En vérité, il savait très bien pourquoi son coeur battait actuellement la chamade. Après avoir goûté à la légèreté de ses lèvres contre le coin de sa bouche ce matin, la perspective d'être pleinement embrasssé par Mademoiselle Parkinson lui donnait des frissons. Mais c'était une réalité qu'il n'était pas encore prêt à émettre à haute voix.
Sans signe annonceur, la lourde porte s'ouvrit pour révéler un serviteur à l'enthousiasme plus que modéré. "Puis-je vous aider ?"
"Je suis là pour le dîner ?" lâcha Percy, d'un ton plus interrogateur que quoi que ce soit d'autre.
L'homme le détailla des pieds à la tête avant de répondre "Oui, bien sûr."
"Qui est à la porte, Lyle ?" Intervint une voix féminine.
"Je suppose qu'il s'agit d'un monsieur Weasley, madame."
La porte s'ouvrit en grand, révélant une Millicent Bulstrode tout aussi peu enthousiasmée.
"Monsieur Percy Weasley," railla-t-elle avec un dégoût amusé."Et que me vaut ce plaisir ? Je ne crois pas avoir le moindre ennui avec le ministère."
"Il m'a appris, madame, être là pour le dîner," remarqua le serviteur avec prétention.
"Vraiment ? Je crois que vous vous trompez de maison, Weasley. Le chemin de Traverse est de ce côté," dit-elle avec arrogance, d'une voix traînante, tout en faisant un geste vers la droite.
Percy commençait lentement mais sûrement à rougir sous les mots insultants jetés devant lui. Cette soirée était une très mauvaise idée.
"Je crains que non", répondit-il calmement, et il lui offrit une bouteille de vin, qu'il tenait de la main droite.
Brusquement, elle saisit le cadeau et lut le label.

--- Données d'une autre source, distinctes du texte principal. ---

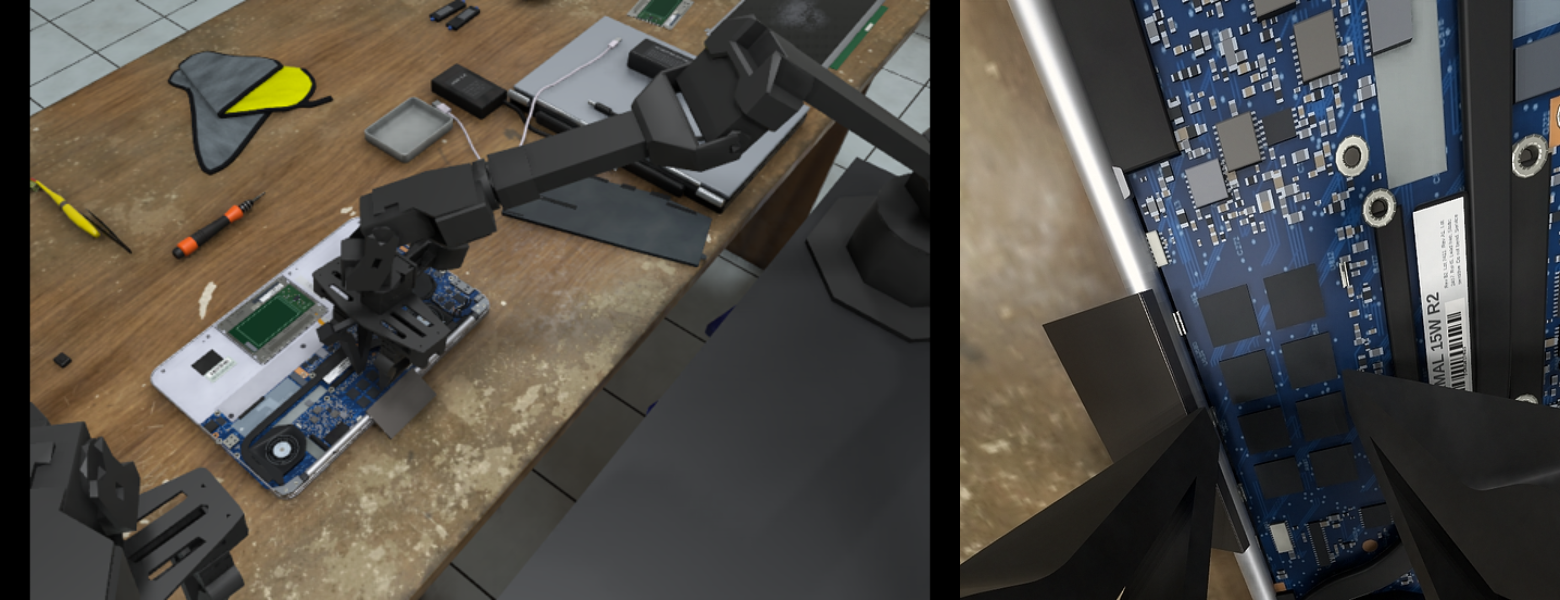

"DeNeuve, année 1934. Eh bien, monsieur Weasley," prononça-t-elle doucement, agréablement surprise par l'incroyable valeur de ce qu'il offrait. "Je ne mettrai certainement pas un gentleman portant un tel cadeau à la porte. Et qu'est-ce qui vous amène ?" Avec grâce, Millicent fit un pas sur le côté, l'invitant à entrer.
En un éclair, son ton et ses manières avaient tant changés de ce qu'ils étaient à son arrivée que Percy la reconnue à peine.
"Eh bien, je suis là pour..." commença Percy tout en entrant, quand une tornade se rua sur lui.
"Percy ! Chéri !" cria Pansy.
Très vite, des bras minces encerclèrent son cou avant que des lèvres, douces et pleines, ne s'emparent de sa bouche en un baiser brûlant. Ses mains se posèrent instinctivement sur sa taille.
Percy se retrouva totalement pris dans un baiser assez langoureux. Il savait que s'il ne se reculait pas bientôt, le brouillard menaçant son cerveau le recouvrerait tout à fait. C'est alors que Pansy fit l'impensable. Elle ouvrit la bouche et approfondit le baiser, et par cela, Percy fut perdu.
De son côté, Millicent les fixait, stupéfaite. Devant elle, sa meilleure amie roulait un patin avec enthousiasme à un Weasley plutôt captivé. Les deux ne semblaient pas seulement heureux d'être dans les bras l'un de l'autre, mais aussi voluptueusement ignorant du spectacle auquel ils se livraient. La vision était au-delà du réel.